III. CONSIDERAÇÕES FINAIS

Este Conselho, por entender que a Portaria 01/98 do DENATRAN, que estabelece os códigos utilizados para individualizar a conduta supostamente infratora, não particularizam os diversos atos praticados em sua totalidade referente às leis de trânsito, aprovou a Resolução 011/2006, afim de identificar de forma individualizada a real conduta realizada pelo suposto transgressor.

A necessidade de se cientificar o cidadão da real conduta por ele realizada, tem a finalidade de resguardar o direito a defesa e ao contraditório, assegurados pela Constituição Federal em seu art. 5º, LV , com os meios e recursos a ela inerentes.

Portanto, a autoridade de trânsito competente para julgar a consistência do auto de infração, têm o dever de buscar a verdade real dos fatos, fundamentar os motivos da necessidade da aplicação de um ato unilateral, modificando a descrição averbada pelo agente na peça acusatória que não atingiu ao anseio pretendido.

A desclassificação da tipificação pela autoridade, não acarretará a inconsistência do AIT, quando esta, entender que a conduta praticada pelo suposto transgressor, enquadra-se em outro dispositivo, e assim, apresentar, em despacho fundamentado, a necessidade da alteração.
Ora senhores, vimos que a legalidade do ato mencionado está amplamente comprovada, a partir da interpretação do § 2º, do artigo 8º da Resolução 008/2004, ocorre, que não podemos desconsiderar a parte prática do sistema a qual estamos submetidos.

O responsável pela inserção dos dados do auto de infração no sistema, não é a Autoridade de Trânsito, e sim, um servidor responsável apenas pela digitação das informações, procedimento adotado antes da análise da consistência do AIT.

A Notificação da Autuação é expedida ao proprietário do veículo, assim que as informações contidas no auto de infração são inseridas no sistema, ou seja, o responsável recebe a ciência pelo que está sendo penalizado, antes que a autoridade de trânsito tenha analisado o referido documento, desde que não abordado e notificado no local.

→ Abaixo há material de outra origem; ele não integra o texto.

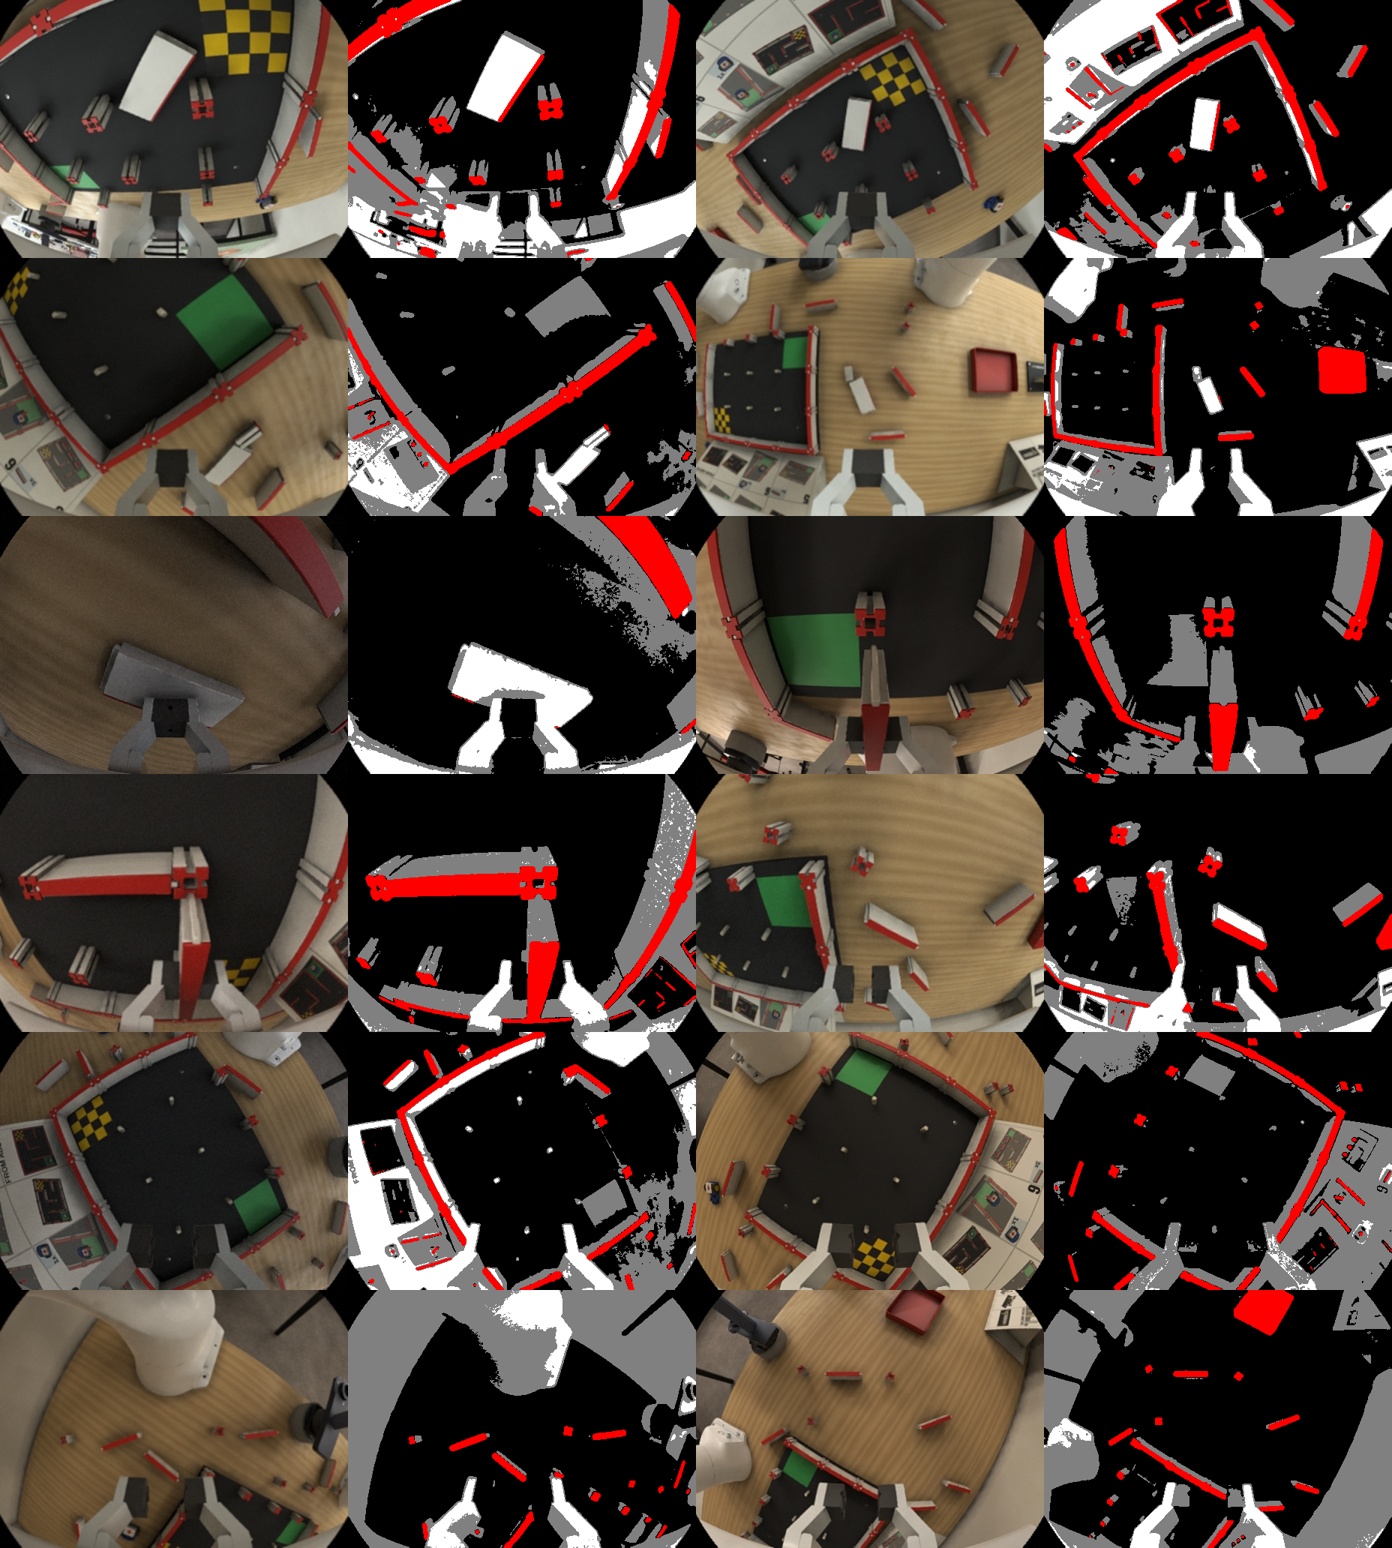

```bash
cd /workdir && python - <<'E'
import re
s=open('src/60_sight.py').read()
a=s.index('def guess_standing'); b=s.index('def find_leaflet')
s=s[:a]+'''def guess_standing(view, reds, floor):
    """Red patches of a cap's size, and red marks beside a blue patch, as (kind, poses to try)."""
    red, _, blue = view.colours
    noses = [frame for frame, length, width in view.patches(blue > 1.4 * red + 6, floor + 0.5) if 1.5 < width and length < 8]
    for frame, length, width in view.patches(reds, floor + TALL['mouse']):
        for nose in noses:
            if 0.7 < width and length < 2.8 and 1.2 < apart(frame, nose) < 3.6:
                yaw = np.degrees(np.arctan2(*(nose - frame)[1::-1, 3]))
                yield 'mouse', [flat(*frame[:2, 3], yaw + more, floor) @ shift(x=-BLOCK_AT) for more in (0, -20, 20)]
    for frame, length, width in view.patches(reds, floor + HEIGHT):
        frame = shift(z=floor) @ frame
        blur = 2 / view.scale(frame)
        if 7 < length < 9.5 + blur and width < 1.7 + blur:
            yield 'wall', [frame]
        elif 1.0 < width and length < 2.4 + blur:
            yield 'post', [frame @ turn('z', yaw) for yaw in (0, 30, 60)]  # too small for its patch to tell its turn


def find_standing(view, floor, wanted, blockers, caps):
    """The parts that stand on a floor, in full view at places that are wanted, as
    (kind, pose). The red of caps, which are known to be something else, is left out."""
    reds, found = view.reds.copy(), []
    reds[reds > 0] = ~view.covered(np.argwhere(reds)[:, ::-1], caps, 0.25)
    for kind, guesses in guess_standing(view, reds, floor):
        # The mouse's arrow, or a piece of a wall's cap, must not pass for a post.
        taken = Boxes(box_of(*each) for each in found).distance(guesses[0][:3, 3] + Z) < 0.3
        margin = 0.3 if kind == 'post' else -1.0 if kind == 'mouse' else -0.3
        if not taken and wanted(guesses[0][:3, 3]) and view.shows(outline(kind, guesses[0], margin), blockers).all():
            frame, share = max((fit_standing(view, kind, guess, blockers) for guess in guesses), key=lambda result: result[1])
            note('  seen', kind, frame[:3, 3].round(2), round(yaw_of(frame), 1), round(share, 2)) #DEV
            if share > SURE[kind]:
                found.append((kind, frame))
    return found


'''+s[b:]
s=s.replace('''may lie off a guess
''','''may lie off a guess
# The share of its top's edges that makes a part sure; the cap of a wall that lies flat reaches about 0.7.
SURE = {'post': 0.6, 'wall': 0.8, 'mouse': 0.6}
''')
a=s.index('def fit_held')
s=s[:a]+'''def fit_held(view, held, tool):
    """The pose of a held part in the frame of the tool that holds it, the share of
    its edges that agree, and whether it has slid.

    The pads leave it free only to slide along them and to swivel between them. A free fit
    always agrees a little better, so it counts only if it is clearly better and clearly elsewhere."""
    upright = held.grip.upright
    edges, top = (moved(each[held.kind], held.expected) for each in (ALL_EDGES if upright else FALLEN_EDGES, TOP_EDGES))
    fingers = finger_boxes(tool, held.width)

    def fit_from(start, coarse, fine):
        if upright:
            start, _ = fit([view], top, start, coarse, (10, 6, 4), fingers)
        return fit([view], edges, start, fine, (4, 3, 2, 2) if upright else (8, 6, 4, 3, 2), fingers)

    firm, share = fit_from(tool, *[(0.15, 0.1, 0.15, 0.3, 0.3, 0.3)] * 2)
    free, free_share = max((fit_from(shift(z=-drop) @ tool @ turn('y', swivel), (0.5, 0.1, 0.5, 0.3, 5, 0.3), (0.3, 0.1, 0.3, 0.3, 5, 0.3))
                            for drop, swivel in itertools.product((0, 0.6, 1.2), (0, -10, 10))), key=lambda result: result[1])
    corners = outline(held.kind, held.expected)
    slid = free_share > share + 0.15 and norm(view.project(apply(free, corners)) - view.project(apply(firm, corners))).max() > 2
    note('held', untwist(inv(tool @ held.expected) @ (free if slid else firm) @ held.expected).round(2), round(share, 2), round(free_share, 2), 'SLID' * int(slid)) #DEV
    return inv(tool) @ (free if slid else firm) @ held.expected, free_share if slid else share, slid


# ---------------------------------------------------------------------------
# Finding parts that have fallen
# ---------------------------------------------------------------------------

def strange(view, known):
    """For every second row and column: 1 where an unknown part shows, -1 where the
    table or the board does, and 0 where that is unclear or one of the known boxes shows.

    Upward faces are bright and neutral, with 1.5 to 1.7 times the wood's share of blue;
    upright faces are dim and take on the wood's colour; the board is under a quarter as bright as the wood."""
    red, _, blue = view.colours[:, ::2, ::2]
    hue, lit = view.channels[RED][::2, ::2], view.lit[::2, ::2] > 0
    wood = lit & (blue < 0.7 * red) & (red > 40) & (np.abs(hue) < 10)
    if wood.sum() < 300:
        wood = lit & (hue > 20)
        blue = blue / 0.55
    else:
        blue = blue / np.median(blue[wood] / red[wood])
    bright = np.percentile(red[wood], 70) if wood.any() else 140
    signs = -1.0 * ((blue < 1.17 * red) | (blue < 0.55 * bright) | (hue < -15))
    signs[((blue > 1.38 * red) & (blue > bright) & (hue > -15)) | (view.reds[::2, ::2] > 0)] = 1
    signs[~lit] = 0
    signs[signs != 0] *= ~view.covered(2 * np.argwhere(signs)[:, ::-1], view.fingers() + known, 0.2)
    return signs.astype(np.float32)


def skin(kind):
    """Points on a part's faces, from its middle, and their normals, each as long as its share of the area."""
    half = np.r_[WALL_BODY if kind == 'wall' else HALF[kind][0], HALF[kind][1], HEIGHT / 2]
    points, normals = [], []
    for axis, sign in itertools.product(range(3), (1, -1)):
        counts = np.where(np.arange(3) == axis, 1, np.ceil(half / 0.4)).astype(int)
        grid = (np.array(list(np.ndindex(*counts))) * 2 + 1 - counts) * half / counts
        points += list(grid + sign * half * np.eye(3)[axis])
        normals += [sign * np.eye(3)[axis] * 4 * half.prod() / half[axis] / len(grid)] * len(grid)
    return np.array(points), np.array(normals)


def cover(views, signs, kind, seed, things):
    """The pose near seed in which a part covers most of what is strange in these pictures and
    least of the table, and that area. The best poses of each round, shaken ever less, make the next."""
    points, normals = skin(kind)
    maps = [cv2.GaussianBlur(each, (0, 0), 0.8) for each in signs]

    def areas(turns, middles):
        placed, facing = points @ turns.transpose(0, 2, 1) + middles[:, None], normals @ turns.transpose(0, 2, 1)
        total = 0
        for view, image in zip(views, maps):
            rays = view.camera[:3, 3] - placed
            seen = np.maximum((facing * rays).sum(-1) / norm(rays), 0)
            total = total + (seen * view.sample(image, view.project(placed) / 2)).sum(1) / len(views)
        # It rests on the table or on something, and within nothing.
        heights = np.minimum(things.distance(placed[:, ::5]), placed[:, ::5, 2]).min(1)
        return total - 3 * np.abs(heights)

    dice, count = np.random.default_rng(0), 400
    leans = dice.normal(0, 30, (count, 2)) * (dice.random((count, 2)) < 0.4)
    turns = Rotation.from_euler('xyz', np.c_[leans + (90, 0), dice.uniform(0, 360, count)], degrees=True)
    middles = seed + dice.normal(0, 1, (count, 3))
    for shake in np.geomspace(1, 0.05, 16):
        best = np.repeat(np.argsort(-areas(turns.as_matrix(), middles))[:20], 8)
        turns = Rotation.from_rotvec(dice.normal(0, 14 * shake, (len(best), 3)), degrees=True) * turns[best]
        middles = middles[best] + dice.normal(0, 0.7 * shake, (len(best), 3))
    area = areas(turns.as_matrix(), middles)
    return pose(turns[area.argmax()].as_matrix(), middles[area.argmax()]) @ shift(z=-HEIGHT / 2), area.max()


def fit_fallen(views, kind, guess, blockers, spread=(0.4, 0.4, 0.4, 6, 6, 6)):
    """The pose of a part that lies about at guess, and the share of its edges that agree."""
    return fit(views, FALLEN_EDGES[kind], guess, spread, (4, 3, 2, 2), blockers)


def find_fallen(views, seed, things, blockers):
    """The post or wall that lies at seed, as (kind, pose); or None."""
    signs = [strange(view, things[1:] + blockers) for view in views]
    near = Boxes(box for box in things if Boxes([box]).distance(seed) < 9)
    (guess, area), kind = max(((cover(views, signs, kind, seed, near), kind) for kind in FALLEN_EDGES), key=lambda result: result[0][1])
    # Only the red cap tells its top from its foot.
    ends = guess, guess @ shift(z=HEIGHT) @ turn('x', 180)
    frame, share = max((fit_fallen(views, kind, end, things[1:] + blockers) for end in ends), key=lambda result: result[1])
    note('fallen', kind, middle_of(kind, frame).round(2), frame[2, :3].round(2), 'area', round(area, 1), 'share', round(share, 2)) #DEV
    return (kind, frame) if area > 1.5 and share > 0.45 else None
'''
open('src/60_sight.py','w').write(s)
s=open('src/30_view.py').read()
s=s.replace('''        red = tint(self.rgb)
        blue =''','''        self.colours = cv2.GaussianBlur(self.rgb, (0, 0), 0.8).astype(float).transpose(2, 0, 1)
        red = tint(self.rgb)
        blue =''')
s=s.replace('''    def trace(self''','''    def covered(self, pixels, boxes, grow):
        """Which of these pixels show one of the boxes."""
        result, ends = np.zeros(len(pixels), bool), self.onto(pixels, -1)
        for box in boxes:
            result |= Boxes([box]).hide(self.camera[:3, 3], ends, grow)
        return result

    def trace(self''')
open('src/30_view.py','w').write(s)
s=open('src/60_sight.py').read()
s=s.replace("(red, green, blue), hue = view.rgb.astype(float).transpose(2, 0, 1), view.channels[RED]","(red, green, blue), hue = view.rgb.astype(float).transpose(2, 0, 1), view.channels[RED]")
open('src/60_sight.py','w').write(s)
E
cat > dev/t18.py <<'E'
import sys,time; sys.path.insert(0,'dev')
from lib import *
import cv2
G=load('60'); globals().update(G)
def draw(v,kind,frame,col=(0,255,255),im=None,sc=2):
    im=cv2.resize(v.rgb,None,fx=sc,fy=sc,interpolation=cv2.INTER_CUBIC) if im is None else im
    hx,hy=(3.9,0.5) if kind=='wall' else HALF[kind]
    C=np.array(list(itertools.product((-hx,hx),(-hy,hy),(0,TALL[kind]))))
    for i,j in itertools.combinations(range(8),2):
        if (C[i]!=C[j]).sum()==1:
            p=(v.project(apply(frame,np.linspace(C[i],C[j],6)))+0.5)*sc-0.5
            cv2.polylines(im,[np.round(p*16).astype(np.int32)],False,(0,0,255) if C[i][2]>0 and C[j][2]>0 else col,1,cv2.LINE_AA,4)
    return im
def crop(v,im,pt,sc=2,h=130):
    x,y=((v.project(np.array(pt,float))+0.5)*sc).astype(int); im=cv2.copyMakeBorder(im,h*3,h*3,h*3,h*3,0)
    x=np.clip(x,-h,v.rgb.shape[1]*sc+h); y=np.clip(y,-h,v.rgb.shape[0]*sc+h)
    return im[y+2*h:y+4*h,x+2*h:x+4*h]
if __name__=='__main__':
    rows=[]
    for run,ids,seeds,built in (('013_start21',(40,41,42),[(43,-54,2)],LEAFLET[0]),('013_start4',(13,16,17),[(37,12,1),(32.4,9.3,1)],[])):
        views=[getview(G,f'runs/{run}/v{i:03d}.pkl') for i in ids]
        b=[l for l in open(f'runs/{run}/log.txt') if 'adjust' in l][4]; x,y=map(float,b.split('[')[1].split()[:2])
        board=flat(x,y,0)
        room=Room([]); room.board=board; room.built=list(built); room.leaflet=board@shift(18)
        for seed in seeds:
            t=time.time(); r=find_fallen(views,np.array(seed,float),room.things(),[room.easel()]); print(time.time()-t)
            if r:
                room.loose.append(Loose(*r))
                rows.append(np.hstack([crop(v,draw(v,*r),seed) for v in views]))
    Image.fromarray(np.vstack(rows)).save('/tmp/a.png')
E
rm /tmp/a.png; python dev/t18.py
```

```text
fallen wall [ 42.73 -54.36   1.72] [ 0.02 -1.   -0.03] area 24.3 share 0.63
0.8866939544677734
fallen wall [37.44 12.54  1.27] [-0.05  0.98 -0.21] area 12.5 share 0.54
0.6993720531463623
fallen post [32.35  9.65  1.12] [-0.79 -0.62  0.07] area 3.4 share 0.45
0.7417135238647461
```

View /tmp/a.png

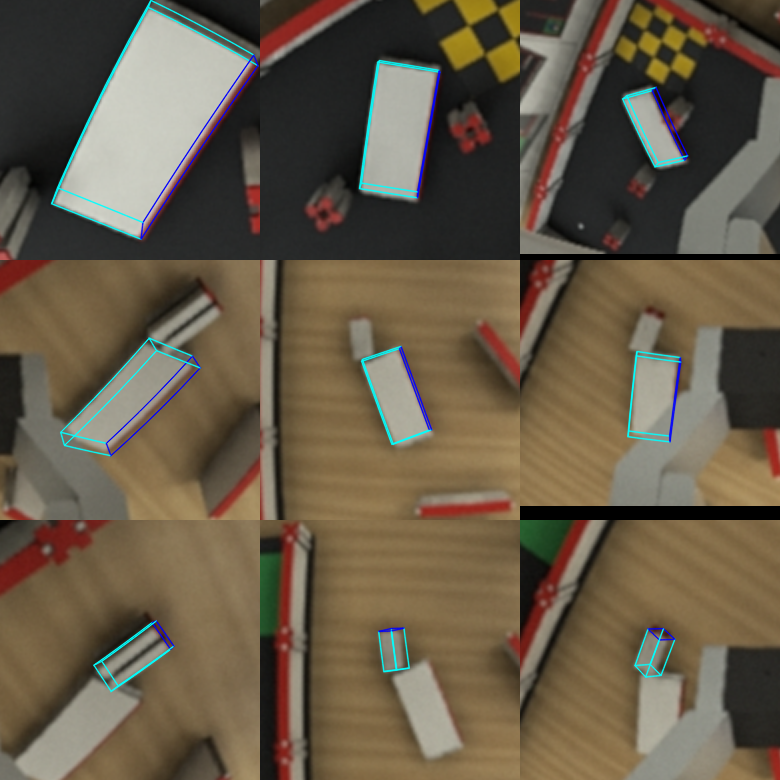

Caso a autoridade entenda a necessidade de alterar a tipificação anteriormente lavrada, por despacho fundamentado, as informações prestadas ao cidadão responsável pela infração restariam prejudicadas, sendo necessário o re-envio da Notificação da Autuação, para que o direito a ampla defesa e ao contraditório sejam atendidos.

Diante do procedimento logístico oferecido, a partir das normas instituídas por órgãos competentes, torna-se impraticável tal metodologia. Faz-se mister para que o dispositivo em análise tenha sua função atendida, que a Autoridade de Trânsito analise as informações contidas no auto de infração antes que o proprietário/infrator seja notificado da autuação, afim de permitir que as alterações que julgar necessárias, sejam feitas e as finalidades atendidas.

Este é o parecer que submeto a apreciação do pleno deste Conselho para análise e deliberação.

Florianópolis, 31 de julho de 2006


João Marcelo Fretta Zappelini
Conselheiro representante do DETRAN/SC


Aprovado por unanimidade na Sessão Ordinária n° 028/2006, realizada em 31 de julho de 2006.